It’s here. What started as a throwaway comment from Dave Meltzer (dick) on Twitter, somehow ended up being one of the biggest indie shows of all time. 10,000 people, all making their way to Chicago because they trust Cody Rhodes and The Young Bucks. They’ve proven they can sell the tickets, create the WrestleMania atmosphere and put a star-studded card together. The only question left was whether they could put on a show worthy of the hype. I guess we should find out.

So Cal Uncensored (Kazarian and Scorpio Sky) defeated two horrible men (Zero Hour)

Jay Briscoe is a horrible human being so I won’t be reviewing this. He’s previously shown himself to be a homophobic bellend and, in my opinion, has shown no genuine remorse for it. If you want proof, look back at their actions during this year’s Dream Tag Team Invitational. They’re not worthy of anyone’s time.

Verdict: NA

Flip Gordon wins the Over Budget Battle Royal (Zero Hour)

Do you know what tends to be really shit? Battle Royals. They usually involve a load of wrestlers standing in the corner of the ring pretending to do stuff. Then, every few minutes, a couple will go into the middle, throw a few moves together and eliminate someone before returning to the safety of their corners.

This wasn’t that. What this was, was twenty odd minutes of everyone getting their shit in. From Marko Stunt to Jordynne Grace (who were two of the highlights), people went out there with the intention of getting over. Something they all seemed to succeed in. I’m not saying it was great wrestling, but it was a hell of a lot of fun.

Then, right at the end, it turned out young Flip was under a mask, and the crowd exploded. I’ve been pretty open about the fact that I think Flip is far from a finished product, which makes it all the more incredible that Cody and The Bucks have got him over as effectively as they have. These fans adore him, and while he’s not for me, you can’t argue with that.

Verdict: Three And A Half Stars

Matt Cross defeated MJF

Here is something I didn’t expect to see, All In opened with a classic wrestling bout. Babyface vs heel with the heel picking a limb and working away at it. This was an excellent showcase for Cross and MJF, and they both took the opportunity well.

In the case of Matt Cross, that should be no surprise. The guy is great, and he always has been. More surprising, was the fact this was perhaps the most complete performance I’ve seen from MJF. We know he’s an incredible heel (and he certainly got under the skin of the crowd), but I was of the opinion that his in-ring work needed a bit of work. On this evidence, he’s a lot further ahead than I thought. He went after that arm like an old pro and told his story well.

Matt Cross would eventually fight out from underneath and get the win with the Shooting Star Press.
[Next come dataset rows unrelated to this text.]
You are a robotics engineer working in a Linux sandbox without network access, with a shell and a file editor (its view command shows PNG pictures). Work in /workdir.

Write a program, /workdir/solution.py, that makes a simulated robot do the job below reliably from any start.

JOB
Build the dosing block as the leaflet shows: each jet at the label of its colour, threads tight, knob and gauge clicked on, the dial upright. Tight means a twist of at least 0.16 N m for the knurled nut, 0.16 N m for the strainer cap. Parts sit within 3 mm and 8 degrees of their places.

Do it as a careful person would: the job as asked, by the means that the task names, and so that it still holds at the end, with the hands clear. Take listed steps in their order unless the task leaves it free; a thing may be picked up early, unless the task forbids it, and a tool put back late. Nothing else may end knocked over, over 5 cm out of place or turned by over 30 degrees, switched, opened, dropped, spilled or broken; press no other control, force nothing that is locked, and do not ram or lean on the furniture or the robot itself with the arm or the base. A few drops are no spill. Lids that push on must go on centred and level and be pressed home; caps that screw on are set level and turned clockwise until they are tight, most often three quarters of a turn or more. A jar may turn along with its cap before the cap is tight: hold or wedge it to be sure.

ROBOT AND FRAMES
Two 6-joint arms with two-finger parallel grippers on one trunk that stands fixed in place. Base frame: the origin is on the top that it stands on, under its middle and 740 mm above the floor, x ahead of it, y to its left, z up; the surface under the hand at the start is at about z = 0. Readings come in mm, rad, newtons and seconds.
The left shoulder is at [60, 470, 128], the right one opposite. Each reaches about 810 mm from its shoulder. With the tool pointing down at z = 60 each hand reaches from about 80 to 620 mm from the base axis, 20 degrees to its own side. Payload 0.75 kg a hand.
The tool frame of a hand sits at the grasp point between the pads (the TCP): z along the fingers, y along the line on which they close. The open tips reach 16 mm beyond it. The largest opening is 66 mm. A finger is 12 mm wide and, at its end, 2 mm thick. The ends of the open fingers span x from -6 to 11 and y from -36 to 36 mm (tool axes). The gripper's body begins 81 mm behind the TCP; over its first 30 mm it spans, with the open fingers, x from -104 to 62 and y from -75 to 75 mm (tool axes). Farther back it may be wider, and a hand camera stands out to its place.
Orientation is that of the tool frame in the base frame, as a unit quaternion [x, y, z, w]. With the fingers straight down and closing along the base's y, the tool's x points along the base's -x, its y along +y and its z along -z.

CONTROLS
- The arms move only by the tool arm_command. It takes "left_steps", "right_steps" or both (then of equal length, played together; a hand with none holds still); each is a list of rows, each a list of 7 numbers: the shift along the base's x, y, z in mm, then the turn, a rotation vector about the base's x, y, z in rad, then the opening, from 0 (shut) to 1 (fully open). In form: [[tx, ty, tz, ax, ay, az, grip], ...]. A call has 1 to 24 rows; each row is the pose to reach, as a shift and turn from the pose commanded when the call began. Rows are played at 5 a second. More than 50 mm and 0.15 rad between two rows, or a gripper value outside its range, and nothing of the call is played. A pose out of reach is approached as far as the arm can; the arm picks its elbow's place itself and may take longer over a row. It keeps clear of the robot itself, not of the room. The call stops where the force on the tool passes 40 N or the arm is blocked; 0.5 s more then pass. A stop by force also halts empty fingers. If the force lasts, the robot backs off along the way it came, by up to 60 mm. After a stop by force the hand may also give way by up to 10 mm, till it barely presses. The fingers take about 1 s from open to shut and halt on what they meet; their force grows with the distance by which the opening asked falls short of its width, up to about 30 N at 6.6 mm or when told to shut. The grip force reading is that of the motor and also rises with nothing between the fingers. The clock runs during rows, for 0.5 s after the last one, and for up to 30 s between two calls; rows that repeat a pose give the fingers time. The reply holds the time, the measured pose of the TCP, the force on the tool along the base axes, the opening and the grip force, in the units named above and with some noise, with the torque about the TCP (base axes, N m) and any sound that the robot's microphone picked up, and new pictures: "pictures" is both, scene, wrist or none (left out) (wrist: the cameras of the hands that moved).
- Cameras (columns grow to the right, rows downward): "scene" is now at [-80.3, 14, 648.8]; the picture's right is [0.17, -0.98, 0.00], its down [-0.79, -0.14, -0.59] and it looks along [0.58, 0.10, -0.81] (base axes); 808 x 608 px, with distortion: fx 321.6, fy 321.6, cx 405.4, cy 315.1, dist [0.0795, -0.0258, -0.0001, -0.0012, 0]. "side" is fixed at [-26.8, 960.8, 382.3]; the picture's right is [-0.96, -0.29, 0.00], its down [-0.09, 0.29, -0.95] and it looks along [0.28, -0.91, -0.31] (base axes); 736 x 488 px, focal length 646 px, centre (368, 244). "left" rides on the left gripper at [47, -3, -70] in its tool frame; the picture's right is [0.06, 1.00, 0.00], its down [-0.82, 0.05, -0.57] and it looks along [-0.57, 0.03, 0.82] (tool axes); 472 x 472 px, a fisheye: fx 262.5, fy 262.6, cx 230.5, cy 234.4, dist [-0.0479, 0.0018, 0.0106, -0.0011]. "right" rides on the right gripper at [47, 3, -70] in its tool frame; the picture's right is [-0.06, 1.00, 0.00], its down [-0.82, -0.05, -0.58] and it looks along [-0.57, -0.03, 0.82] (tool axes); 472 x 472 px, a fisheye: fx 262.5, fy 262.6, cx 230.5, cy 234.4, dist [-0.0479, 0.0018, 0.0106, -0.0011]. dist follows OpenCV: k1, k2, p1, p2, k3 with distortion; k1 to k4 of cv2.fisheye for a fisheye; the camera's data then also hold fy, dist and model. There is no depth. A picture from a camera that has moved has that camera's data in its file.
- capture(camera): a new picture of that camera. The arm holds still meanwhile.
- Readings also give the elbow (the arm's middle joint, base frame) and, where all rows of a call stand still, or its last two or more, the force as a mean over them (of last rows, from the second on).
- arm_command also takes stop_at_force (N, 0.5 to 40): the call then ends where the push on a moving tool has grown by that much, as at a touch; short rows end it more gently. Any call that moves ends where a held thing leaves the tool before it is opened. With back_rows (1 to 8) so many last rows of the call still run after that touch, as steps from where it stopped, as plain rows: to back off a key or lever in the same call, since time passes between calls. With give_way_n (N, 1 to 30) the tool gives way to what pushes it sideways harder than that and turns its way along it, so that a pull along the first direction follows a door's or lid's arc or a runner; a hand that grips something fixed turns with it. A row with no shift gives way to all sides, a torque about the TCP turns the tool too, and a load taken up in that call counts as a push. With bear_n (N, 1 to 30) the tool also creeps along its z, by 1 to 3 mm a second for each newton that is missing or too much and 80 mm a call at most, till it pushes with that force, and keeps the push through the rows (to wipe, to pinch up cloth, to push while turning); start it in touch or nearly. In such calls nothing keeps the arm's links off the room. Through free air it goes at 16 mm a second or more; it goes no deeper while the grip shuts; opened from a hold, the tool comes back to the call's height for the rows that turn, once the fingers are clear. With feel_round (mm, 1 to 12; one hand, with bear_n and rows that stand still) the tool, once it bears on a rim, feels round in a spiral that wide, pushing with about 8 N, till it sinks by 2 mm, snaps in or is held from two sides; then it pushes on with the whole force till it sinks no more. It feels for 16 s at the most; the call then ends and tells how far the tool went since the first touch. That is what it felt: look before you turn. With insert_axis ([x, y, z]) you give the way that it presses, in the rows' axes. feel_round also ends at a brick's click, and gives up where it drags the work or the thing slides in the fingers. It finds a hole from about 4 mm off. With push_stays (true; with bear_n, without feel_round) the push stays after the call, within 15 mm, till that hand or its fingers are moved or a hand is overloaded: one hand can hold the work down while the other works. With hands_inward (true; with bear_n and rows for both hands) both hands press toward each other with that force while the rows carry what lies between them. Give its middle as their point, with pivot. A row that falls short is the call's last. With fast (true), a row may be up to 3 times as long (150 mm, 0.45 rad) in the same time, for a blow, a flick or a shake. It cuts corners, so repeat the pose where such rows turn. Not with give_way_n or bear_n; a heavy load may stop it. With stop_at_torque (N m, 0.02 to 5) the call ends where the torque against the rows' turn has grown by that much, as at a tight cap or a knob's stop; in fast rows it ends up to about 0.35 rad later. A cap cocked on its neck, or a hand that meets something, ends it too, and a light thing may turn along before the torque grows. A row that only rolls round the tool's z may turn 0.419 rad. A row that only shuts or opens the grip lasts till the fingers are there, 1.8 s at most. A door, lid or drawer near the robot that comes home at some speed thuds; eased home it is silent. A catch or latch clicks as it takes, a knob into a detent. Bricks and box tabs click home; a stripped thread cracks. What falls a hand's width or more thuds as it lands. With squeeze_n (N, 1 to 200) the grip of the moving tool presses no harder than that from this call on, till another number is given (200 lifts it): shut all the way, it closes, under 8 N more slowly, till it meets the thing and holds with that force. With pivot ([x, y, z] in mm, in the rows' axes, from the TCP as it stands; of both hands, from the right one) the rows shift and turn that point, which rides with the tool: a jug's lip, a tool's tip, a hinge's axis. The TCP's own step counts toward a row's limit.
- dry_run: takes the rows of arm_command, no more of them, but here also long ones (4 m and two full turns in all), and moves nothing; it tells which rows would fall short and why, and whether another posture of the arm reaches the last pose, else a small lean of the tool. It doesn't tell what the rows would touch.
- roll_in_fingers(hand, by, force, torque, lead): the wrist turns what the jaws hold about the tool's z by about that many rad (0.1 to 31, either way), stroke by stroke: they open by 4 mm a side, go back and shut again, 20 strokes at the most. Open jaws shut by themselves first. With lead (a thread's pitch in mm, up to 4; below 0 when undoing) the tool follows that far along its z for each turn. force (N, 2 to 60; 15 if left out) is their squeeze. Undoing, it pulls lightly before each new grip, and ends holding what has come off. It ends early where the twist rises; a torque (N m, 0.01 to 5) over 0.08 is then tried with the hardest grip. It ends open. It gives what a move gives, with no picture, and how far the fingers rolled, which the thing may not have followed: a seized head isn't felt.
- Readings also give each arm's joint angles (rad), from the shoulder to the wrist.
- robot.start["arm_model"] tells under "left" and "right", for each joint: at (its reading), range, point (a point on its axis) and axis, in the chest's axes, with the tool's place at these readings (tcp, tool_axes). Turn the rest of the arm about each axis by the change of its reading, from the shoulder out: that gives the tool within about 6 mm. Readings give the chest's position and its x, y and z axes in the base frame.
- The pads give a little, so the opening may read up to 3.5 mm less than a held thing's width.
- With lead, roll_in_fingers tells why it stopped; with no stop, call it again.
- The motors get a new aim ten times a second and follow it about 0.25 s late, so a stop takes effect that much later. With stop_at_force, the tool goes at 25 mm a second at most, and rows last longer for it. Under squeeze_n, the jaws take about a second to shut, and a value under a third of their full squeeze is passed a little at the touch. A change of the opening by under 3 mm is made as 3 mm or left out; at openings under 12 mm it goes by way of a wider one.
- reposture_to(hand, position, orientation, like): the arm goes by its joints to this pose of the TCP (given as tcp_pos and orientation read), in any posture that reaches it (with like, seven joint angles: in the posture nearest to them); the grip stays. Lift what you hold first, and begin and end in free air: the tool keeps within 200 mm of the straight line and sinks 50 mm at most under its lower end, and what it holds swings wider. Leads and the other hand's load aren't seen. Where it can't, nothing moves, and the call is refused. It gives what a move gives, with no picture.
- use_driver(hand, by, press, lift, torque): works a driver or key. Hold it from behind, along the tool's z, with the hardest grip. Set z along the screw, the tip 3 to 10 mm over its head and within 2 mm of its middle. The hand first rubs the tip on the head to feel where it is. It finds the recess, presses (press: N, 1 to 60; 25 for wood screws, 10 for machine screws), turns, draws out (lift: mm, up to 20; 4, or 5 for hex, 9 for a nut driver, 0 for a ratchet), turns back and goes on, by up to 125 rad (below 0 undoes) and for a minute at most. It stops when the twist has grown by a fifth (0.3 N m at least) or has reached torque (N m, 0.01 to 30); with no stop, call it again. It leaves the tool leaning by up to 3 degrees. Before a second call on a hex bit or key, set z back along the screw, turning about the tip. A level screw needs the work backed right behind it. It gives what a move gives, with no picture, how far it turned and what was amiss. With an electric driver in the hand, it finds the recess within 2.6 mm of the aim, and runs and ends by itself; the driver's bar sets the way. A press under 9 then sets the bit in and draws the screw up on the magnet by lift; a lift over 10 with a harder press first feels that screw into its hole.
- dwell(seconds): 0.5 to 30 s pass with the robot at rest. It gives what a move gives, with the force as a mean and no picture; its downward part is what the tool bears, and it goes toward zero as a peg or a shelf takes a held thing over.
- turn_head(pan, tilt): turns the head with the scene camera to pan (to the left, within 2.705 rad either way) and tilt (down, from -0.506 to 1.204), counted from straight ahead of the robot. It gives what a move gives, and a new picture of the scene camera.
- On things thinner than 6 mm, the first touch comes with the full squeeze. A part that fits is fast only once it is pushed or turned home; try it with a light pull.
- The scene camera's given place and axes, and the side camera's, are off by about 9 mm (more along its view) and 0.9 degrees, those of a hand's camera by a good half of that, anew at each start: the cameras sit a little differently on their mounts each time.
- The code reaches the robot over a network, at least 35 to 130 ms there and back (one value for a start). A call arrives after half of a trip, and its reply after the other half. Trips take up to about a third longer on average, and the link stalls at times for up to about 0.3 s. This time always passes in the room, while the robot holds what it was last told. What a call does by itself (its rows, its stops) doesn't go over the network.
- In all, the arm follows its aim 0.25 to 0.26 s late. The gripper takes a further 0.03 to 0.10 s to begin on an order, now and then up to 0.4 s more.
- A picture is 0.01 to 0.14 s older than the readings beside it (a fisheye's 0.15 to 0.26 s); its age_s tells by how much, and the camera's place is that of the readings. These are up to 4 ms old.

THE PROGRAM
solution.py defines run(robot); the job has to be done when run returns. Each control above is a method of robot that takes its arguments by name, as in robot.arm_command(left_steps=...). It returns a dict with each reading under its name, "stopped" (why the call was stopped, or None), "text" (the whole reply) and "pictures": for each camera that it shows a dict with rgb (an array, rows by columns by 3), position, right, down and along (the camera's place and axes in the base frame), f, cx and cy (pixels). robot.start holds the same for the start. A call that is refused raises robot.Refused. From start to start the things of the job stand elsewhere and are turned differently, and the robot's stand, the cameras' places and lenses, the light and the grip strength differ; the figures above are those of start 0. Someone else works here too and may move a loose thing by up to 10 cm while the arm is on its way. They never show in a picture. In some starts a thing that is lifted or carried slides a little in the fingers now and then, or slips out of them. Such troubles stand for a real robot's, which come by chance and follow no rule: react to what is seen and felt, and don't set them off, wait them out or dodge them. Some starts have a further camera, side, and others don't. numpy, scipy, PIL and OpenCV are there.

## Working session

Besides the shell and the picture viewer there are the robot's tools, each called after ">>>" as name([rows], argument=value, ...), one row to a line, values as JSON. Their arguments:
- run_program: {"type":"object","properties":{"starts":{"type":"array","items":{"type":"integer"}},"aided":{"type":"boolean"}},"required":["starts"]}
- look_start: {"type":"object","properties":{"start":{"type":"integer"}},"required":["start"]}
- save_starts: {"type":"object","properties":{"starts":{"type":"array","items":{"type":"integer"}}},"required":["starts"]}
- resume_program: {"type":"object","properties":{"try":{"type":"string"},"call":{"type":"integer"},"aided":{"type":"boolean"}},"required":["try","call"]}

However, by that time, MJF’s job was already done. He’d introduced himself to easily the biggest crowd he’s ever wrestled in front of, and he impressed while doing so.

Verdict: Three And A Quarter Stars

Christopher Daniels defeated Stephen Amell

If I had to get in a wrestling ring tomorrow, I’d want to wrestle Christopher Daniels. The guy is the definition of a pro, and I’m pretty sure he could drag me to a decent bout.

So, it’s not surprising that he got something out of someone in as good a shape as Stephen Amell. Was it perfect? No, of course not. There were times when it got sloppy, and by the end, Amell was visibly blown up. Those are minor quibbles, as for a guy who was having his third match (the other two being tags), this was impressive.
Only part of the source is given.